Siloxide tripodal ligands as a scaffold for stabilizing lanthanides in the +4 oxidation state

Abstract

Synthetic strategies to isolate molecular complexes of lanthanides, other than cerium, in the +4 oxidation state remain elusive, with only four complexes of Tb(IV) isolated so far. Herein, we present a new approach for the stabilization of Tb(IV) using a siloxide tripodal trianionic ligand, which allows the control of unwanted ligand rearrangements, while tuning the Ln(III)/Ln(IV) redox-couple.

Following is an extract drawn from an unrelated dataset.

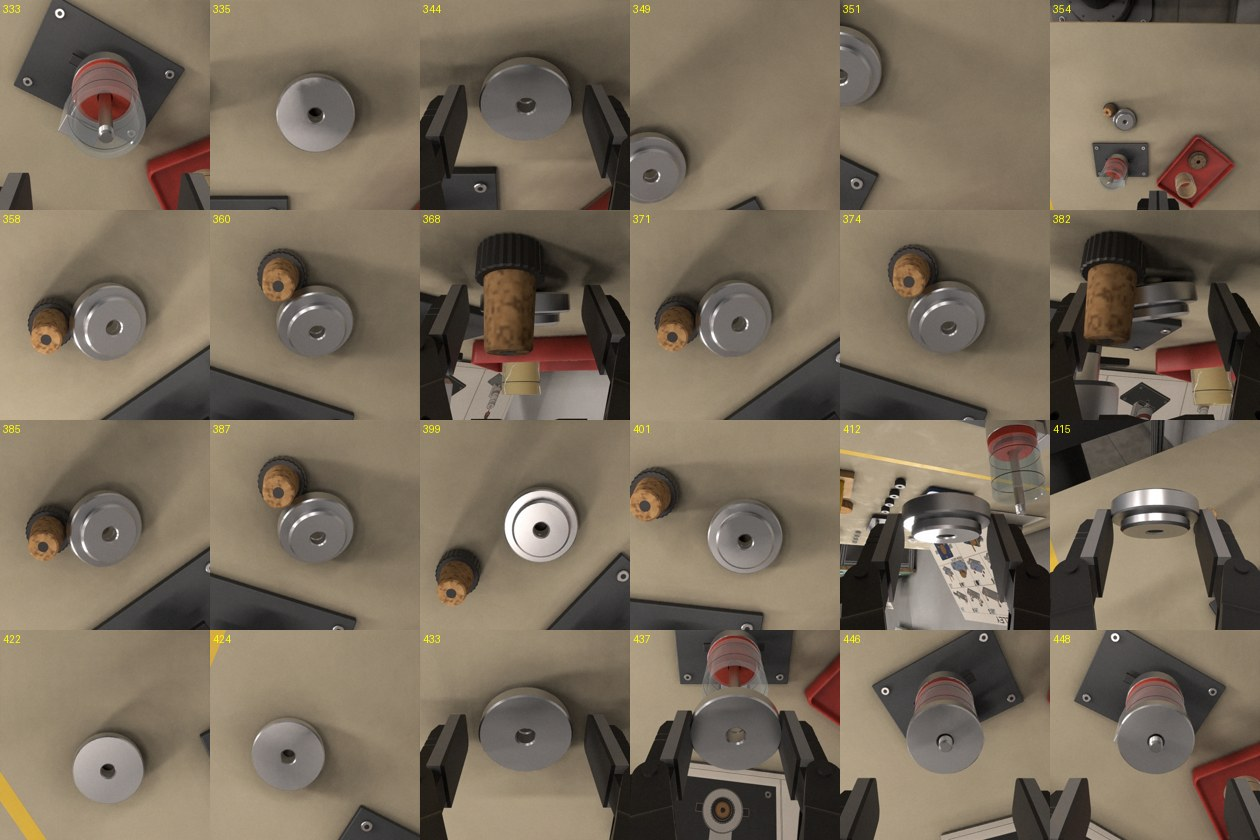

The Ln(III) complexes, [Ln^III((OSiPh₂Ar)₃-arene)(THF)₃] (1-Ln^Ph) and [K(toluene){Ln^III((OSiPh₂Ar)₃-arene)(OSiPh₃)}] (2-Ln^Ph) (Ln = Ce, Tb, Pr), of the (HOSiPh₂Ar)₃-arene ligand were prepared. The redox properties of these complexes were compared to those of the Ln(III) analogue complexes, [Ln^III((OSi(O^tBu)₂Ar)₃-arene)(THF)] (1-Ln^OtBu) and [K(THF)₆][Ln^III((OSi(O^tBu)₂Ar)₃-arene)(OSiPh₃)] (2-Ln^OtBu) (Ln = Ce, Tb), of the less electron-donating siloxide trianionic ligand, (HOSi(O^tBu)₂Ar)₃-arene. The cyclic voltammetry studies showed a cathodic shift in the oxidation potential for the cerium and terbium complexes of the more electron-donating phenyl substituted scaffold (1-Ln^Ph) compared to those of the tert-butoxy (1-Ln^OtBu) ligand. Furthermore, the addition of the –OSiPh₃ ligand further shifts the potential cathodically, making the Ln(IV) ion even more accessible. Notably, the Ce(IV) complexes, [Ce^IV((OSi(O^tBu)₂Ar)₃-arene)(OSiPh₃)] (3-Ce^OtBu) and [Ce^IV((OSiPh₂Ar)₃-arene)(OSiPh₃)(THF)₂] (3-Ce^Ph), were prepared by chemical oxidation of the Ce(III) analogues. Chemical oxidation of the Tb(III) and Pr(III) complexes (2-Ln^Ph) was also possible, in which the Tb(IV) complex, [Tb^IV((OSiPh₂Ar)₃-arene)(OSiPh₃)(MeCN)₂] (3-Tb^Ph), was isolated and crystallographically characterized, yielding the first example of a Tb(IV) supported by a polydentate ligand. The versatility and robustness of these siloxide arene-anchored platforms will allow further development in the isolation of more oxidizing Ln(IV) ions, widening the breadth of high-valent Ln chemistry.